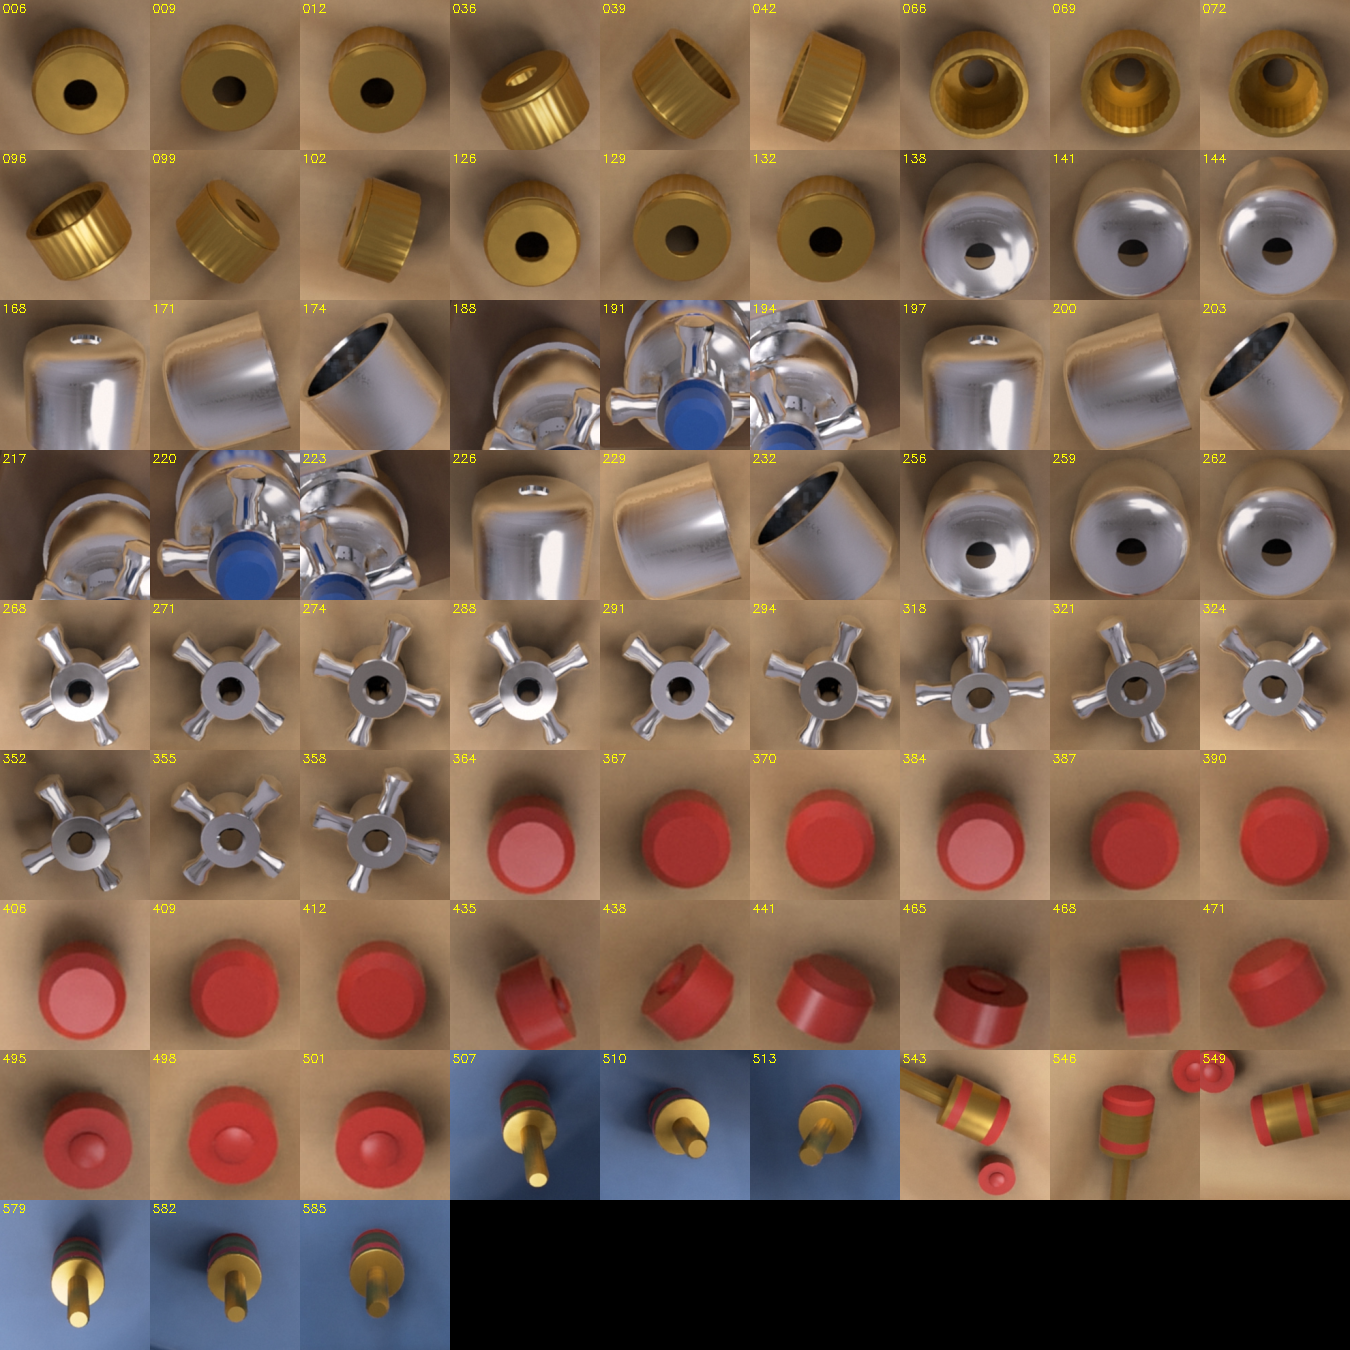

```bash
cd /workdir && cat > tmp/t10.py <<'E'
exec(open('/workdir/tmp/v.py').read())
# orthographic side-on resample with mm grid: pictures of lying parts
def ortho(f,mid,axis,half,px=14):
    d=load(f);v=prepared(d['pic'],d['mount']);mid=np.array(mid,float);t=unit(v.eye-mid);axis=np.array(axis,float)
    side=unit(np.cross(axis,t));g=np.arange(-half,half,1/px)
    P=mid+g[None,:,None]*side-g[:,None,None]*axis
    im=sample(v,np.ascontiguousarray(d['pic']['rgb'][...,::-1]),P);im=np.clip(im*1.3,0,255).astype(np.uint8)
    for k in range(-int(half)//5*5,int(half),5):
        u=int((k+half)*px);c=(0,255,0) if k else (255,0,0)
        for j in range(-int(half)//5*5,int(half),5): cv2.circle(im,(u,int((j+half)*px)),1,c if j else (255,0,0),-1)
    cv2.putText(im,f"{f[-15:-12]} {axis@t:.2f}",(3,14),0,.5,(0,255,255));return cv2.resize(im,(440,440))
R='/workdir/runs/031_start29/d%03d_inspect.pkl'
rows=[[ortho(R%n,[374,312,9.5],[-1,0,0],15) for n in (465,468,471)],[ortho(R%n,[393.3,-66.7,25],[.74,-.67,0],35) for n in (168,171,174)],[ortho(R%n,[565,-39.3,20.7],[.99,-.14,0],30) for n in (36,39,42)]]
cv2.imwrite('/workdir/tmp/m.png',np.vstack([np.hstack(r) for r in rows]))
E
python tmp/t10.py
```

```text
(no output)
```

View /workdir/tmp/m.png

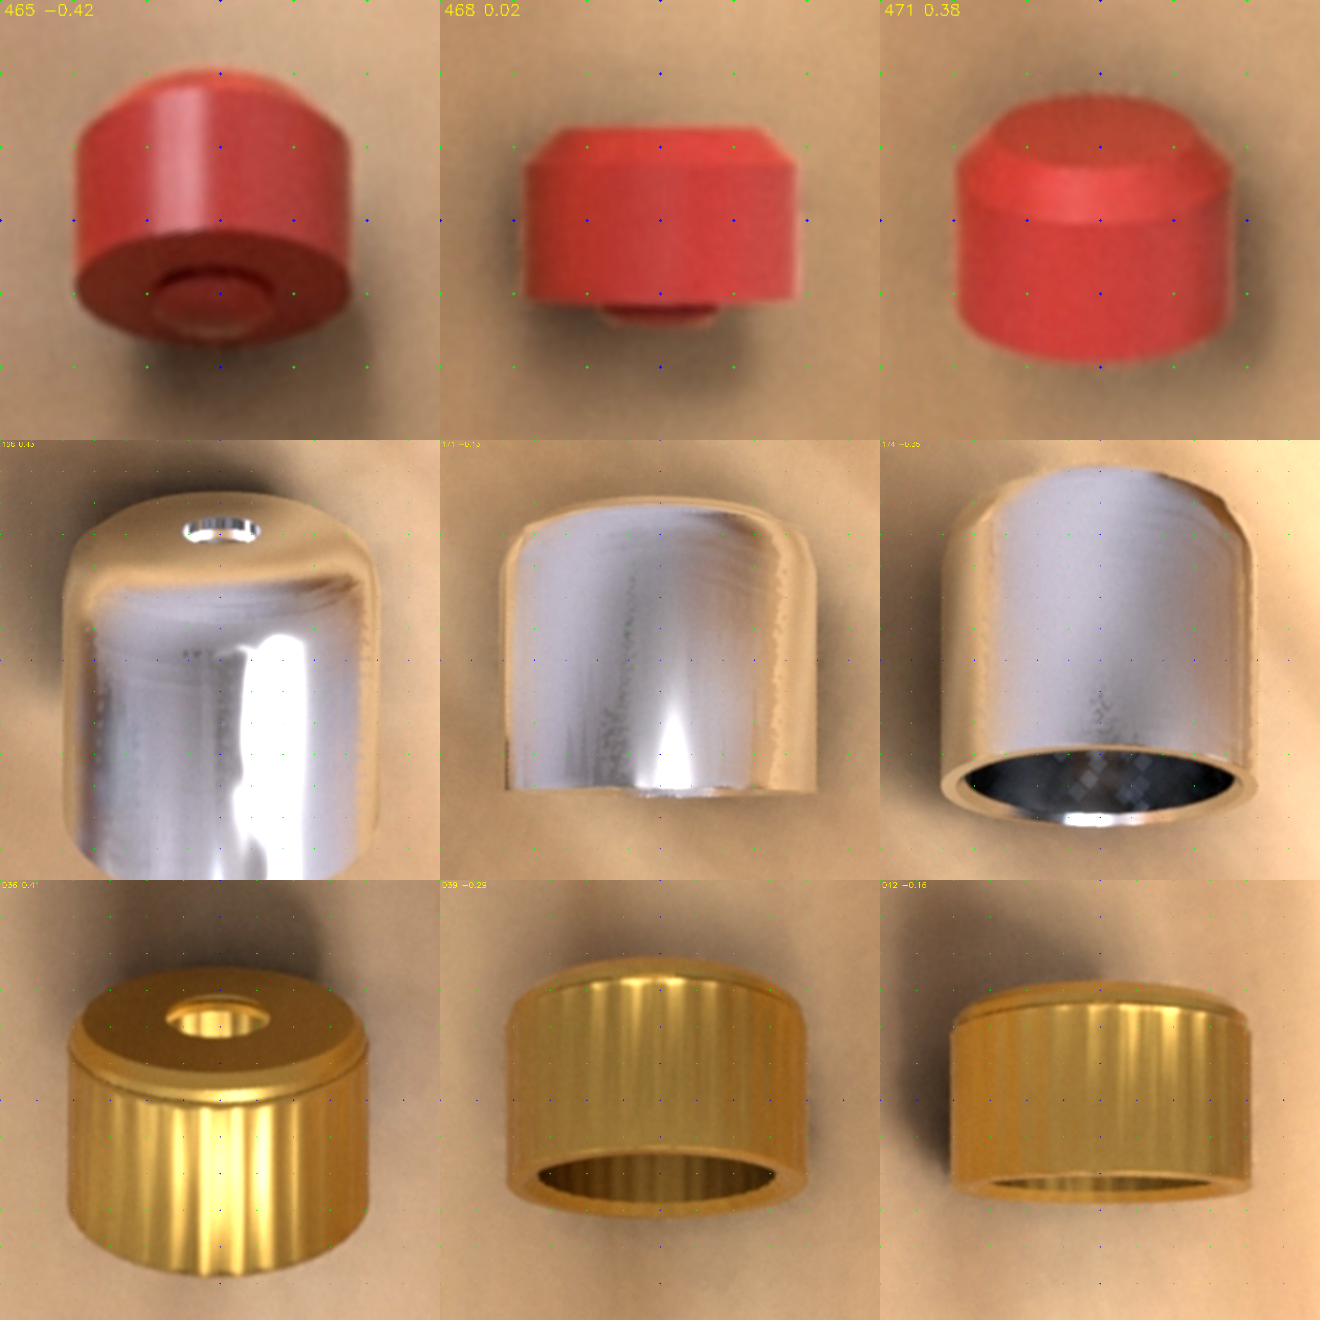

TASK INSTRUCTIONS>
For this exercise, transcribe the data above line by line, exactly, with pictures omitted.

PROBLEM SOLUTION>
```bash
cd /workdir && cat > tmp/t10.py <<'E'
exec(open('/workdir/tmp/v.py').read())
# orthographic side-on resample with mm grid: pictures of lying parts
def ortho(f,mid,axis,half,px=14):
    d=load(f);v=prepared(d['pic'],d['mount']);mid=np.array(mid,float);t=unit(v.eye-mid);axis=np.array(axis,float)
    side=unit(np.cross(axis,t));g=np.arange(-half,half,1/px)
    P=mid+g[None,:,None]*side-g[:,None,None]*axis
    im=sample(v,np.ascontiguousarray(d['pic']['rgb'][...,::-1]),P);im=np.clip(im*1.3,0,255).astype(np.uint8)
    for k in range(-int(half)//5*5,int(half),5):
        u=int((k+half)*px);c=(0,255,0) if k else (255,0,0)
        for j in range(-int(half)//5*5,int(half),5): cv2.circle(im,(u,int((j+half)*px)),1,c if j else (255,0,0),-1)
    cv2.putText(im,f"{f[-15:-12]} {axis@t:.2f}",(3,14),0,.5,(0,255,255));return cv2.resize(im,(440,440))
R='/workdir/runs/031_start29/d%03d_inspect.pkl'
rows=[[ortho(R%n,[374,312,9.5],[-1,0,0],15) for n in (465,468,471)],[ortho(R%n,[393.3,-66.7,25],[.74,-.67,0],35) for n in (168,171,174)],[ortho(R%n,[565,-39.3,20.7],[.99,-.14,0],30) for n in (36,39,42)]]
cv2.imwrite('/workdir/tmp/m.png',np.vstack([np.hstack(r) for r in rows]))
E
python tmp/t10.py
```

```text
(no output)
```

View /workdir/tmp/m.png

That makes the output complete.